NEWS

AG: Probe examined vote-buying allegations

Sam R. Hall
The Clarion-Ledger

Attorney General Jim Hood said his office investigated claims of vote-buying that he said appear to have been made after a political blogger paid a Meridian man to lie in a recorded interview.

During his speech at the Neshoba County Fair on Wednesday, Hood called for more civility and integrity in political races and pointed to the Republican primary for U.S. Senate as being out of control.

“It’s bothersome to me when political bloggers … pay someone $2,000 to lie on a video … We need a higher level of political discourse in this state,” Hood said in his speech.

Hood confirmed in an interview after his speech that he was alluding to the situation in which Stevie Fielder of Meridian told Charles C. Johnson of GotNews.com that campaign staffers for U.S. Sen. Thad Cochran paid him to pay people $15 each to vote for the incumbent. Fielder recanted most of his story in an interview with The Clarion-Ledger. The Cochran campaign has denied the allegations.

Hood said his office investigated the claims and that Fielder told investigators that he was paid $2,000 to lie about being asked to pay people to vote for Cochran. According to Hood, Fielder says he was told what to say by the political blogger and others involved in recording the interview.

Johnson refused to answer questions that were emailed to him but later posted the questions and his answers to his website. In that post, he denied that he or anyone involved with the interview asked Fielder to lie.

Johnson on several occasions has admitted to paying Fielder for the interview.
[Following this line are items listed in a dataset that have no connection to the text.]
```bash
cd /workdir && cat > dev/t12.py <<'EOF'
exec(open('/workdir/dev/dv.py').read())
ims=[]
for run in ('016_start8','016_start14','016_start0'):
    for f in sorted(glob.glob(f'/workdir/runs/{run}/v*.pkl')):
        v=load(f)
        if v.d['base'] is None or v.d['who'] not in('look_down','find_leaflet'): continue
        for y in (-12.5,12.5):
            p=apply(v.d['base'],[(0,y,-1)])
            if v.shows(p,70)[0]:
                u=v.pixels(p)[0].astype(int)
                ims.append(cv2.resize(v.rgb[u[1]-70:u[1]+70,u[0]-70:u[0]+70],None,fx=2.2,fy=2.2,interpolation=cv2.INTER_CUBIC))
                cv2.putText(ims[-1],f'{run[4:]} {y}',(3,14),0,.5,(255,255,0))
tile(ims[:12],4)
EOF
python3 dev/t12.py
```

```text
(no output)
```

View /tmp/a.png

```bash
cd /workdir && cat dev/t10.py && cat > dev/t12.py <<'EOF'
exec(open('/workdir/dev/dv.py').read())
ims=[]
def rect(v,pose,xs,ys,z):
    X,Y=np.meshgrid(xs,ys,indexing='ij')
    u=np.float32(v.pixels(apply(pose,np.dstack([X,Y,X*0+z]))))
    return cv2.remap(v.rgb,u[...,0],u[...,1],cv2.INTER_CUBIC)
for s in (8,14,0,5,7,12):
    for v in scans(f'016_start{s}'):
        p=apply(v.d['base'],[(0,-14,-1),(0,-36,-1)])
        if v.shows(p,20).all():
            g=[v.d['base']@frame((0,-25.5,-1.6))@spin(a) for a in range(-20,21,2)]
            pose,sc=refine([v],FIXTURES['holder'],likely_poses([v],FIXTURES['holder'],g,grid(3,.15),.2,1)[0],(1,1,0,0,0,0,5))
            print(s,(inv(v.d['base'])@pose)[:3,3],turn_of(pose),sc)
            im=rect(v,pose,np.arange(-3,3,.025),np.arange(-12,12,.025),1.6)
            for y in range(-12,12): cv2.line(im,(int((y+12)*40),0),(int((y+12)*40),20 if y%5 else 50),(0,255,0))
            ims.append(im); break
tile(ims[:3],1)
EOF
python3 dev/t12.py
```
Most recently, he posted on Twitter, “... I paid a black reverend cash for voter fraud story ...” However, on Wednesday he said that was not the case.

“No, I paid for the text messages, not the story,” Johnson wrote. He would not disclose how much he paid, saying, “I don’t want to create a market with clear prices for information. Every negotiation is a case by case.”

Hood said that no crime has been committed by paying someone to lie or for lying. However, he said his office is still seeking the source of the funds used to pay Fielder.

Johnson avoided a question about whether anyone with the Chris McDaniel campaign helped him raise the money to pay Fielder.

“So what if I did? So what if I didn’t?” he responded when asked if he coordinated with the McDaniel campaign to finance the interview.